4世代がそろう細江家の食卓(撮影/写真部・岡田晃奈)
4世代がそろう細江家の食卓(撮影/写真部・岡田晃奈)

「肉好き」の高齢者が増えており、高齢者=粗食というのは、過去のイメージになりつつある。医師の中にも、高齢者の肉食を勧める人は少なくないようだ。

 1月7日、横浜市泉区。午後7時、細江順一さん(71)一家の夕食が始まった。この日のメニューは、恒例のしゃぶしゃぶ。肉と白菜、しらたき、豆腐が入った鍋とともに、妻の純子さん(70)が作ったカニ入りの茶わん蒸し、シラスときゅうりの酢の物、ごはんなども食卓に並ぶ。一家は、6人家族。
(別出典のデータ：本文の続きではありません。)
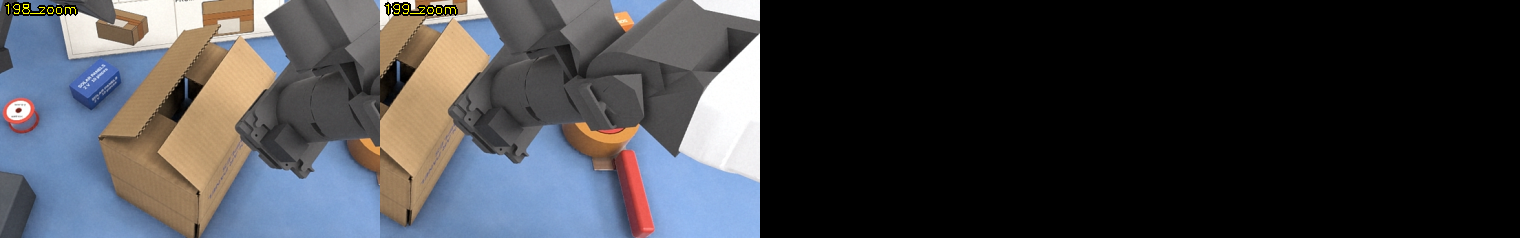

細江さん夫婦とともに、鍋に手を伸ばすのは、細江さんの母、ふさゑさん(93)、長女の由紀さん(43)と夫の和仁さん(42)、孫の竜也くん(10)。実に4世代が、互いの仕事や学校でのこと、最近の関心事などを話しながら、肉をポン酢につけては、どんどん口に運ぶ。皿の肉は気持ちいいようになくなっていく。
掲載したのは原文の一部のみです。